Você notará que o número do inode (ex: 131081) é o mesmo do source_file original. O arquivo em si não foi alterado, apenas seu nome.

131081 renamed_file
  1. Agora, vamos mover este arquivo. Primeiro, crie um diretório de destino.
mkdir move_destination
  1. Mova o renamed_file para dentro do diretório move_destination.
mv renamed_file move_destination/
  1. Verifique se o arquivo está agora dentro do diretório e cheque seu inode novamente.
ls -i move_destination/renamed_file

O número do inode permanece o mesmo, confirmando que o arquivo foi movido, não copiado.

131081 move_destination/renamed_file

Lidando com Sobrescritas

Por padrão, muitos sistemas criam um alias de cp para cp -i para evitar que você sobrescreva acidentalmente um arquivo existente. O -i significa "interactive" (interativo).

  1. Vamos tentar copiar o copied_file sobre o arquivo dentro do nosso diretório move_destination.
cp -i copied_file move_destination/renamed_file
  1. Devido ao alias -i, você será solicitado a confirmar.
cp: overwrite 'move_destination/renamed_file'?

Digite y e pressione Enter para confirmar a sobrescrita. Se quisesse cancelar, você digitaria n.

Resumo

Neste laboratório, você aprendeu os comandos fundamentais para gerenciar arquivos e diretórios em um ambiente Linux. Você praticou a criação de estruturas de diretórios usando mkdir, incluindo a opção -p para diretórios pai, e a remoção deles com rmdir para diretórios vazios e rm para os não vazios. Você também criou arquivos usando o editor vi e foi introduzido ao conceito de vinculação de arquivos.

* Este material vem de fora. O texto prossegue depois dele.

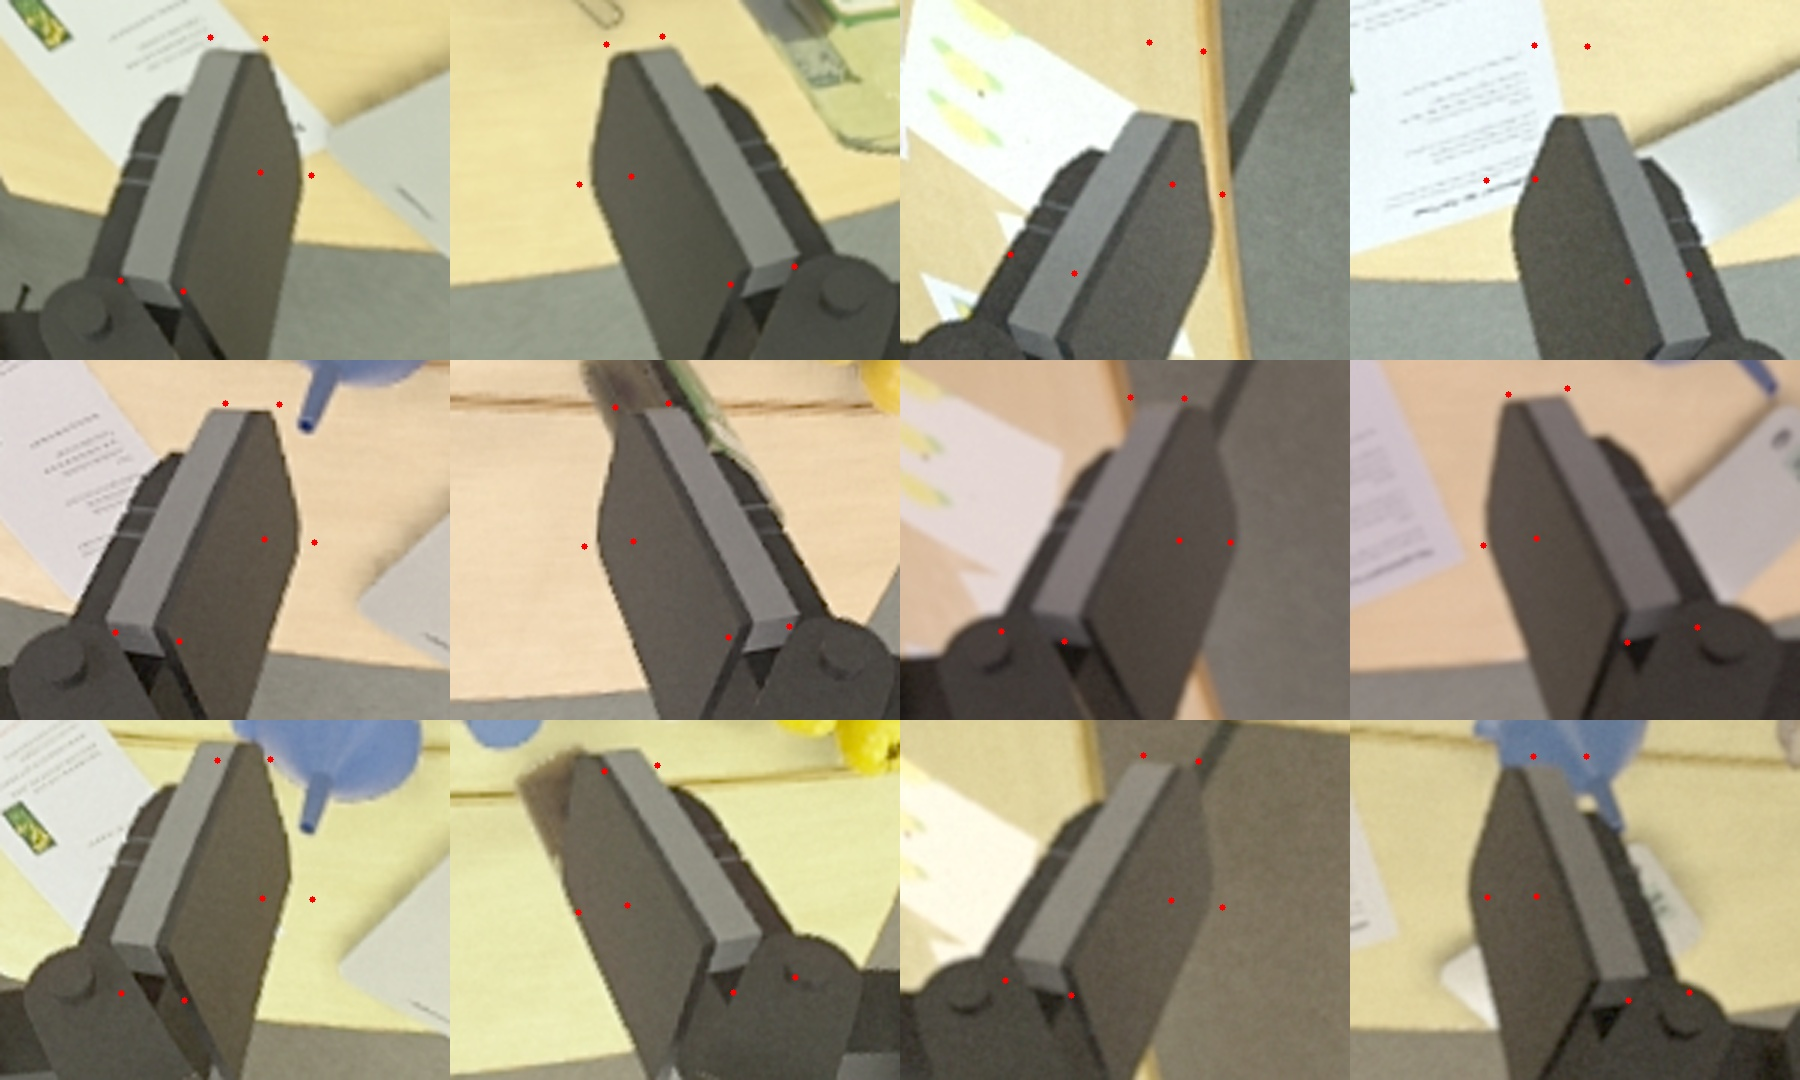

O núcleo do laboratório concentrou-se na criação e análise dos dois tipos de links: links simbólicos (soft links) com ln -s e links físicos (hard links) com ln. Você observou suas principais diferenças examinando os inodes e notando como cada link se comporta quando o arquivo de origem é modificado ou excluído. Finalmente, você usou o comando cp para criar cópias independentes de arquivos e o comando mv para mover ou renomear arquivos e diretórios, completando uma visão abrangente das operações essenciais de gerenciamento de arquivos.